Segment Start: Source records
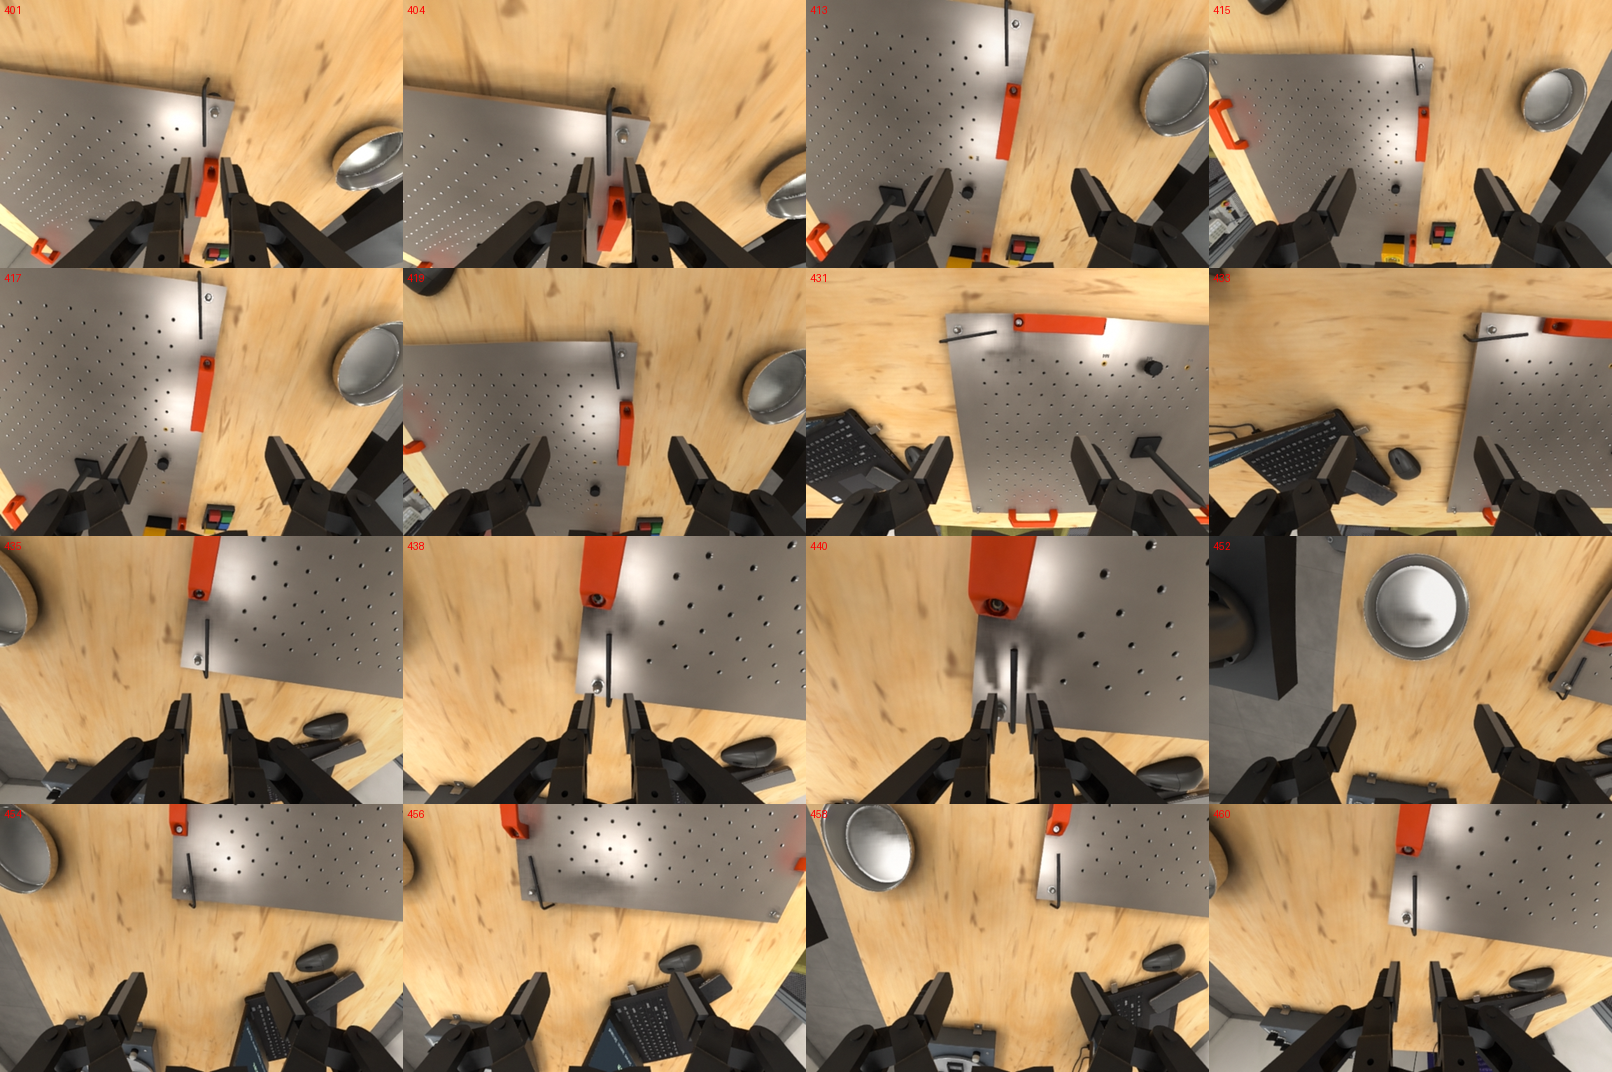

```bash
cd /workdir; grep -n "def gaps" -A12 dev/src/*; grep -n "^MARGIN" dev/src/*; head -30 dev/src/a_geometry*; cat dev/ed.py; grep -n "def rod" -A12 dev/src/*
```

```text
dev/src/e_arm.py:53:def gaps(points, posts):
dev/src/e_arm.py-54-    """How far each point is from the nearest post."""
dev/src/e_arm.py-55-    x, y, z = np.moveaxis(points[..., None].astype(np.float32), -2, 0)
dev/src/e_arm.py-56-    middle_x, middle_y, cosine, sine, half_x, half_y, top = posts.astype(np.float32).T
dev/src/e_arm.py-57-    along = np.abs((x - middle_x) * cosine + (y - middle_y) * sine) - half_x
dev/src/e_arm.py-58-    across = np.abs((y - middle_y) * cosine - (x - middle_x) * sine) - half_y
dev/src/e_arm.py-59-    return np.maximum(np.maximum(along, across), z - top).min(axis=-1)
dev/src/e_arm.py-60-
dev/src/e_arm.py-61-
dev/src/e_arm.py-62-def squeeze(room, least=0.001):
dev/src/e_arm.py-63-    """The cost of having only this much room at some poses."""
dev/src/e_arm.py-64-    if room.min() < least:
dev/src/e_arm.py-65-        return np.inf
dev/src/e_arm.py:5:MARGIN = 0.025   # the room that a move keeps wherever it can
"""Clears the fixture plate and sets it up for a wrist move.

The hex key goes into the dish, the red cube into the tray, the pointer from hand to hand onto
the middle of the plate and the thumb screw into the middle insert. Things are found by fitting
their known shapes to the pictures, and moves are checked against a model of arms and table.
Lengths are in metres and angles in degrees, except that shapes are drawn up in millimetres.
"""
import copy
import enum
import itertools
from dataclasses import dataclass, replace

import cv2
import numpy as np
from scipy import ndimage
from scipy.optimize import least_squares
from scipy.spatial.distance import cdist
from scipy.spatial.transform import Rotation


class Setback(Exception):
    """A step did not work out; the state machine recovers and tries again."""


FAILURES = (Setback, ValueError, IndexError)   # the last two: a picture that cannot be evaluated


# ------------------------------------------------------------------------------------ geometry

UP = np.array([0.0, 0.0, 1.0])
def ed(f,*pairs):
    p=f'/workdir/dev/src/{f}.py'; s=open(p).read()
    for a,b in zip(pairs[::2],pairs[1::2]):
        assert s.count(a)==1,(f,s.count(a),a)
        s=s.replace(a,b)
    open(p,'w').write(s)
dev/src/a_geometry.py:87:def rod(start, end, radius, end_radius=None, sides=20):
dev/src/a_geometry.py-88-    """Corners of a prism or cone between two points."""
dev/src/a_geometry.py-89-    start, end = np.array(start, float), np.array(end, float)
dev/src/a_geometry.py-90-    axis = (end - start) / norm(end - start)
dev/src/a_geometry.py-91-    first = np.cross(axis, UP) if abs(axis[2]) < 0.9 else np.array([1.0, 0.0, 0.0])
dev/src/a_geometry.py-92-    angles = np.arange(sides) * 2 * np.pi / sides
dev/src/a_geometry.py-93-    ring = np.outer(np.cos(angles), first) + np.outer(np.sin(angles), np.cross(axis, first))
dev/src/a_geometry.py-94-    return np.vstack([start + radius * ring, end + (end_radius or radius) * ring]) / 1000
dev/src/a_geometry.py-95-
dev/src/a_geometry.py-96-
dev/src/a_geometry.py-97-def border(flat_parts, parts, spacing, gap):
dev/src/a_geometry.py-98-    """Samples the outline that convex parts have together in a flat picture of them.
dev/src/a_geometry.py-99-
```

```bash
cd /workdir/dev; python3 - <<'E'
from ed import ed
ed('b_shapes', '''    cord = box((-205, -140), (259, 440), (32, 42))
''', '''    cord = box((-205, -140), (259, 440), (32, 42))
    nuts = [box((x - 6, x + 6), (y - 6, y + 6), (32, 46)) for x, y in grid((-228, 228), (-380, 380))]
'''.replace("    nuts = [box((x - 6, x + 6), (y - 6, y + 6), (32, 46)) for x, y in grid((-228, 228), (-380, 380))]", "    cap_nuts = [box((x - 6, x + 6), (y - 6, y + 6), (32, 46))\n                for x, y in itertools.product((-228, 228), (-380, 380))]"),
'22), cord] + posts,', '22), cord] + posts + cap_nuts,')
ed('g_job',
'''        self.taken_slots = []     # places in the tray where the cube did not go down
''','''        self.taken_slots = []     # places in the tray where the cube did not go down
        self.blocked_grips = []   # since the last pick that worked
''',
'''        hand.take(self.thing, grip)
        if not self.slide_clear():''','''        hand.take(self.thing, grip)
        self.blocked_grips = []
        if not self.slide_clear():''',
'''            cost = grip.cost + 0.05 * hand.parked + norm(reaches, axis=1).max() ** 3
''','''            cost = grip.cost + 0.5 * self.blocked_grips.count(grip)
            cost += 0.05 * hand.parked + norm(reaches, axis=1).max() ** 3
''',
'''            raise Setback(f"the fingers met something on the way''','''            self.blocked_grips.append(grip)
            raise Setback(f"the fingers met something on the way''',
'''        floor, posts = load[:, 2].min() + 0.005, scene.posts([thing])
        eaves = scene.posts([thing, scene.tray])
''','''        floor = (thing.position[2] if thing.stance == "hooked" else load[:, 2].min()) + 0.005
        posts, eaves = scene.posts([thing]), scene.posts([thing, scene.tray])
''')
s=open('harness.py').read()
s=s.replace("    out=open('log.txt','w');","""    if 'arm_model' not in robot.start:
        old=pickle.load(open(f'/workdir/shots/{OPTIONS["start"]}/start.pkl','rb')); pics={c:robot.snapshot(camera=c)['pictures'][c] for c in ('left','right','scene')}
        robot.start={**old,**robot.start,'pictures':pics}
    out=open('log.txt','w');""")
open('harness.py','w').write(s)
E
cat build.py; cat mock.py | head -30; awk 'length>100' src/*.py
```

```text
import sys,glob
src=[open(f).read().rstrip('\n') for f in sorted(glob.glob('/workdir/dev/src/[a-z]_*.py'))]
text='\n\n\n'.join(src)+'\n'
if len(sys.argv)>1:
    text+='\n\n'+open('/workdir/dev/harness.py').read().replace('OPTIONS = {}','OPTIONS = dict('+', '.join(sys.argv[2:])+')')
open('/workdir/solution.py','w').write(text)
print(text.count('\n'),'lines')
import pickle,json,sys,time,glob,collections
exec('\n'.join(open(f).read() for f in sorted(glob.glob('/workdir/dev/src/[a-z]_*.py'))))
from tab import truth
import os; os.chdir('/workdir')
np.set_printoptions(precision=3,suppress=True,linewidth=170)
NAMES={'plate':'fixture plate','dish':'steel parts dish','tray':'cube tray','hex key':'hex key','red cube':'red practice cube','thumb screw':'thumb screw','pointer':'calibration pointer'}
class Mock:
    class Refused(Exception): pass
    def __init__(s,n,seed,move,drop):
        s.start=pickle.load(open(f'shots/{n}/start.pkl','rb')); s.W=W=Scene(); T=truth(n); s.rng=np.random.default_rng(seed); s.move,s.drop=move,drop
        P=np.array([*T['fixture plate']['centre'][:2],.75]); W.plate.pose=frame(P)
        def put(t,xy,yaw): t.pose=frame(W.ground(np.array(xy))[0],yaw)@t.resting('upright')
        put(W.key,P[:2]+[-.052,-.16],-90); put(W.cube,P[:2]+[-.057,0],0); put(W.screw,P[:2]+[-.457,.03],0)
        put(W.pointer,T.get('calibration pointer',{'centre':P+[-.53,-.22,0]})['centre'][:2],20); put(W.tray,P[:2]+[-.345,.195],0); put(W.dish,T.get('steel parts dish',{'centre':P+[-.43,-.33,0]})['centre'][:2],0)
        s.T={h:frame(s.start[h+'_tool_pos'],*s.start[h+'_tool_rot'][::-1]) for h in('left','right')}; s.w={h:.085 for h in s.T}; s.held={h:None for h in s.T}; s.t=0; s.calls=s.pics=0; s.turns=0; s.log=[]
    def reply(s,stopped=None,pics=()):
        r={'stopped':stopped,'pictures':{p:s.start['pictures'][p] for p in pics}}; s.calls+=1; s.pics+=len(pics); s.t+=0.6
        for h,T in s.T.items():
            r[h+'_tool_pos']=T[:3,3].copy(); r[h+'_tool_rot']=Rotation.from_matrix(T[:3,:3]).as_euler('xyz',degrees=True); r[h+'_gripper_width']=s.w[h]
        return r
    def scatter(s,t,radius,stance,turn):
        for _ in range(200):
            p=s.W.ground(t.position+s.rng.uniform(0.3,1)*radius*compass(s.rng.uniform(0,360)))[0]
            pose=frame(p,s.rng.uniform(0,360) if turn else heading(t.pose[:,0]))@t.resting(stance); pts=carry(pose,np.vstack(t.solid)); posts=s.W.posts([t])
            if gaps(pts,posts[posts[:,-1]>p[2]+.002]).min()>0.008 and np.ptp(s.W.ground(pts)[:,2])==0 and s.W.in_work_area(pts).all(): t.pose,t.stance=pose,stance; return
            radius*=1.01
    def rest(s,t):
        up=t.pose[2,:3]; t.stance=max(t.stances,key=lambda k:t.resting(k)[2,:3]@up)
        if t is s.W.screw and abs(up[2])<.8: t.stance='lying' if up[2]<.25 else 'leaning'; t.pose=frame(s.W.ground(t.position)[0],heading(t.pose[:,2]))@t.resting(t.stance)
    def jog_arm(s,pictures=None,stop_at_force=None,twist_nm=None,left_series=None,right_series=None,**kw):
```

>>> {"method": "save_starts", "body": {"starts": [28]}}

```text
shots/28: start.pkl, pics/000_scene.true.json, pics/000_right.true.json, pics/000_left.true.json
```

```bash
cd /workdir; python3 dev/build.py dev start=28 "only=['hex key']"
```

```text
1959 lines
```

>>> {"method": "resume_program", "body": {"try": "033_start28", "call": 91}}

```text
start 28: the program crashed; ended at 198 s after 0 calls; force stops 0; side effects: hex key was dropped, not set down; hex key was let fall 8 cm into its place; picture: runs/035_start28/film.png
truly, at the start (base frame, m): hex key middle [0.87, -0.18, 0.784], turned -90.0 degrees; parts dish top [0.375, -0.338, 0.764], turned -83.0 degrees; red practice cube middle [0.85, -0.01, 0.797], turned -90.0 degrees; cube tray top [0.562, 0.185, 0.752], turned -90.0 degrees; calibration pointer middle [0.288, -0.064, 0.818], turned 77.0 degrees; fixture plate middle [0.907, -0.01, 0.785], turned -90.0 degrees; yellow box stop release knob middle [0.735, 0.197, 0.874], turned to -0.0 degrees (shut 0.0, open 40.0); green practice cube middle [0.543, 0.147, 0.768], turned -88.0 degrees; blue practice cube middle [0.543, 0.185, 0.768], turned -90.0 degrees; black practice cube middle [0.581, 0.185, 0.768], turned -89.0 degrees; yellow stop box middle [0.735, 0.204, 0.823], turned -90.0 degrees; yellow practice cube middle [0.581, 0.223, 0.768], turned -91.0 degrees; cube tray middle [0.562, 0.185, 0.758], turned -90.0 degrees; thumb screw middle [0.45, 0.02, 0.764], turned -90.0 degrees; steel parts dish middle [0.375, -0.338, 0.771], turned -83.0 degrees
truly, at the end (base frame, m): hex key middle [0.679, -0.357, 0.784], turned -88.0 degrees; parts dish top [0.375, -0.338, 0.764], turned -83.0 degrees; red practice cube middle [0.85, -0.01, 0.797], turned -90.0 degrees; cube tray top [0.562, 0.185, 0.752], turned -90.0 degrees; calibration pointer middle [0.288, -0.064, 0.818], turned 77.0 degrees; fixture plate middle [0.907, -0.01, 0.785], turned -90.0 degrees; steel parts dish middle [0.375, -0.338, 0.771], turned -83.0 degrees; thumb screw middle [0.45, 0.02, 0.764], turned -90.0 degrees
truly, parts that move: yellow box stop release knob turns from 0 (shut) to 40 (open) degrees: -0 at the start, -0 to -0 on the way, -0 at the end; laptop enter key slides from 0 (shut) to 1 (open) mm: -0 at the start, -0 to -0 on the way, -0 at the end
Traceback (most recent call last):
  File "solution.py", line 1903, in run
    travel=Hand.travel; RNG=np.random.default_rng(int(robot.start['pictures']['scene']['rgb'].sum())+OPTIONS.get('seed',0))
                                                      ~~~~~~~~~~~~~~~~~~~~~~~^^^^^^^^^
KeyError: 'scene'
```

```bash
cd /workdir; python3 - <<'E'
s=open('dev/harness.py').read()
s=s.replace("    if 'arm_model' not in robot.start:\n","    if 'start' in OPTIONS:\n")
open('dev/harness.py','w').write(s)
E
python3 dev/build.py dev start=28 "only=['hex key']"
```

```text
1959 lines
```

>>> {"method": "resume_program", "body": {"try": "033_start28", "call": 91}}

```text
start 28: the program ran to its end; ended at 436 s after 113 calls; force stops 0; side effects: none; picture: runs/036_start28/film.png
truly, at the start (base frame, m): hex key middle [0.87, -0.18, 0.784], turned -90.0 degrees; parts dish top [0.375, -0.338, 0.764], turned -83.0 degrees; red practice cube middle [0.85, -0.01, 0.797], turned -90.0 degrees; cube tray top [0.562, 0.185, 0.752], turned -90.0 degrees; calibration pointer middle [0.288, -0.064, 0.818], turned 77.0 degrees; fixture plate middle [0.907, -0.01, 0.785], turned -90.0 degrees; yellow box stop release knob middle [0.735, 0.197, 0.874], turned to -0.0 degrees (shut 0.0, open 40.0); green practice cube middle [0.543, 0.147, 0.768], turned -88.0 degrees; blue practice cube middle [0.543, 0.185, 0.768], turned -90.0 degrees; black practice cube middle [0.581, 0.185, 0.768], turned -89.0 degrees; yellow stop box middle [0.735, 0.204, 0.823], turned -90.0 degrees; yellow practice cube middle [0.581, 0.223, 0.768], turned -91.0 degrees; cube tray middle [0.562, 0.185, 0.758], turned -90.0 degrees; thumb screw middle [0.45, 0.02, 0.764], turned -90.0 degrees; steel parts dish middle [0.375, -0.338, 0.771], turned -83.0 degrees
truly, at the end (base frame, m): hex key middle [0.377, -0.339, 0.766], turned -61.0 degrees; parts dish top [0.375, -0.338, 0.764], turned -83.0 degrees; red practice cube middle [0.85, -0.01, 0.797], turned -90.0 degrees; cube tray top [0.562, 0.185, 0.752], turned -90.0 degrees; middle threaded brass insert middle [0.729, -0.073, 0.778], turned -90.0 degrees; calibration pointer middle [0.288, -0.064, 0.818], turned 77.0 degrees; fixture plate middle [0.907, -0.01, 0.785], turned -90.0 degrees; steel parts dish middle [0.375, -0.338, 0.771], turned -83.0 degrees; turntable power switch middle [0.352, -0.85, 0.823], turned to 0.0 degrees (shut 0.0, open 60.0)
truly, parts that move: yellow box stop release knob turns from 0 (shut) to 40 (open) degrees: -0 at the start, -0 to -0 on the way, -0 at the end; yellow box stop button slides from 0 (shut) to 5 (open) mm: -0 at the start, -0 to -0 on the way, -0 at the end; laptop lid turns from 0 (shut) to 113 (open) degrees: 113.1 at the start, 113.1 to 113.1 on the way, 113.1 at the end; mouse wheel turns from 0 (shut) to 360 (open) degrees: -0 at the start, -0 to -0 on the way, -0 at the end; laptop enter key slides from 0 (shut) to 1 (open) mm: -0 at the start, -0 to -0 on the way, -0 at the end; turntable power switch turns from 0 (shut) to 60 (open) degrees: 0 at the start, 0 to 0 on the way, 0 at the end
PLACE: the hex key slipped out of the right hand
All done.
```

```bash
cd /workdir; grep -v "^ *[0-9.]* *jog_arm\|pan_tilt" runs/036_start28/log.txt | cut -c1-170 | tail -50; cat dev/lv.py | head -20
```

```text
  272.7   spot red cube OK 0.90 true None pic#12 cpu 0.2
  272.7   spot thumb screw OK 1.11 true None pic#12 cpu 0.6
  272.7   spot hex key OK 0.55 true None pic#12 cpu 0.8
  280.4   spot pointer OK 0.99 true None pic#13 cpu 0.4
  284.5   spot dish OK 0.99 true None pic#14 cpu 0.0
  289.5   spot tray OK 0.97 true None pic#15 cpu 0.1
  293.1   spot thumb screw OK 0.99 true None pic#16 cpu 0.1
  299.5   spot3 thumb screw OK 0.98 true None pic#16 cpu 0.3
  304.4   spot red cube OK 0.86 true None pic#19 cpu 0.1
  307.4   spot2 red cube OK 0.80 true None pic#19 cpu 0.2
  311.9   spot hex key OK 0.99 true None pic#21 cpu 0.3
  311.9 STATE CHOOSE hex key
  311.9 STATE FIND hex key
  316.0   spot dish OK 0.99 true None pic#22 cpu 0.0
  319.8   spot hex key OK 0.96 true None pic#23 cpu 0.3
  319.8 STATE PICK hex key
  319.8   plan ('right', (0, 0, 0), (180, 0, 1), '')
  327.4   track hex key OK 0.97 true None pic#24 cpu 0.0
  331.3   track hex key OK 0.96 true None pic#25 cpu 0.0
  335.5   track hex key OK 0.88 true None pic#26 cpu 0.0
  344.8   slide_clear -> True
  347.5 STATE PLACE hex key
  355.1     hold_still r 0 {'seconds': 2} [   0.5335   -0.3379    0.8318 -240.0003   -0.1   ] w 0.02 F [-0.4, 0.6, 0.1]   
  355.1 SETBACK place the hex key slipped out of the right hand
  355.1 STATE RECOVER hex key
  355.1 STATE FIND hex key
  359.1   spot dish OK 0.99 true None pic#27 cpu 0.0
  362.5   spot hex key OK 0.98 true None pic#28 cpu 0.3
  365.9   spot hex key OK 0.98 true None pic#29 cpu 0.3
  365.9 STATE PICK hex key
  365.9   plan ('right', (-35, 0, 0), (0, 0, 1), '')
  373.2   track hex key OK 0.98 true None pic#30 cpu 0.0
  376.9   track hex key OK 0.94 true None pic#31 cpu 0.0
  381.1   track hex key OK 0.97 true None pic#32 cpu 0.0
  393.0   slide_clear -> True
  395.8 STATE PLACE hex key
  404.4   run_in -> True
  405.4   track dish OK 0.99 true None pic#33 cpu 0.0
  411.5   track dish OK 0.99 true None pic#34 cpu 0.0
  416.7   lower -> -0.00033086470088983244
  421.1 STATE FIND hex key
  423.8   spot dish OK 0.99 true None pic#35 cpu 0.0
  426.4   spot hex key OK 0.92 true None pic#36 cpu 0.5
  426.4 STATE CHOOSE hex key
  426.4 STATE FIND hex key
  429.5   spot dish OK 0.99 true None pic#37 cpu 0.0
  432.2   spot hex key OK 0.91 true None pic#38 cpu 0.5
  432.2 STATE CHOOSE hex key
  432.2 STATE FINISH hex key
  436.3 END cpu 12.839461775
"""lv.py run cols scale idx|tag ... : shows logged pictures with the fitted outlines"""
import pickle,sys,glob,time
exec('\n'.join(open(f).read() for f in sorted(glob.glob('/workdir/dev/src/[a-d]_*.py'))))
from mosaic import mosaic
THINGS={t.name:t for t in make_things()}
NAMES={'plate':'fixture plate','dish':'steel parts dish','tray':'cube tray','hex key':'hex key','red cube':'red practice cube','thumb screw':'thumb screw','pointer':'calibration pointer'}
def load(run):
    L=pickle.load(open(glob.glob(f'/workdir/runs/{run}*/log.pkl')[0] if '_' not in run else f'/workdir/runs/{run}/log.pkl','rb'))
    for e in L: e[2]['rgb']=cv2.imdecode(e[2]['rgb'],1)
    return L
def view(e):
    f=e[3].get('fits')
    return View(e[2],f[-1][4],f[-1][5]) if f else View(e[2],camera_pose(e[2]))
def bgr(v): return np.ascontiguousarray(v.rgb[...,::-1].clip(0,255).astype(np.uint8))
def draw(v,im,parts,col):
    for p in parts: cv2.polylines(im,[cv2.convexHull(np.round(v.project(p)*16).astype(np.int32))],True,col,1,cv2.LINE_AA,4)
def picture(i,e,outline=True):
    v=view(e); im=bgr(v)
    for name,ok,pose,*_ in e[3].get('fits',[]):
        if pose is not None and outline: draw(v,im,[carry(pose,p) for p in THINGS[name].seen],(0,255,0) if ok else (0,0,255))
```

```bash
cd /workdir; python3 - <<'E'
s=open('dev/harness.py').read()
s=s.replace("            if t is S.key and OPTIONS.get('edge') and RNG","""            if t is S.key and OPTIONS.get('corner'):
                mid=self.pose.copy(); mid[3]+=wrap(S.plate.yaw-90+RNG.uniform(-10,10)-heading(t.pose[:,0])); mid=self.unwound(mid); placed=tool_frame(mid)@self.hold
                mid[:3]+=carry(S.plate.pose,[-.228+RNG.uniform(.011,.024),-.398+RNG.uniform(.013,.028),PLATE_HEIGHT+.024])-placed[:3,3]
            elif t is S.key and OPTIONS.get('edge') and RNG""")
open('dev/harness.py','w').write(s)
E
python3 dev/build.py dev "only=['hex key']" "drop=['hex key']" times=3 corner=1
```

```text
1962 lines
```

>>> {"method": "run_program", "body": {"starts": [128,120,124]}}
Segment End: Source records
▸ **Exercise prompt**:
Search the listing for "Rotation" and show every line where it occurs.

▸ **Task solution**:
from scipy.spatial.transform import Rotation
            r[h+'_tool_pos']=T[:3,3].copy(); r[h+'_tool_rot']=Rotation.from_matrix(T[:3,:3]).as_euler('xyz',degrees=True); r[h+'_gripper_width']=s.w[h]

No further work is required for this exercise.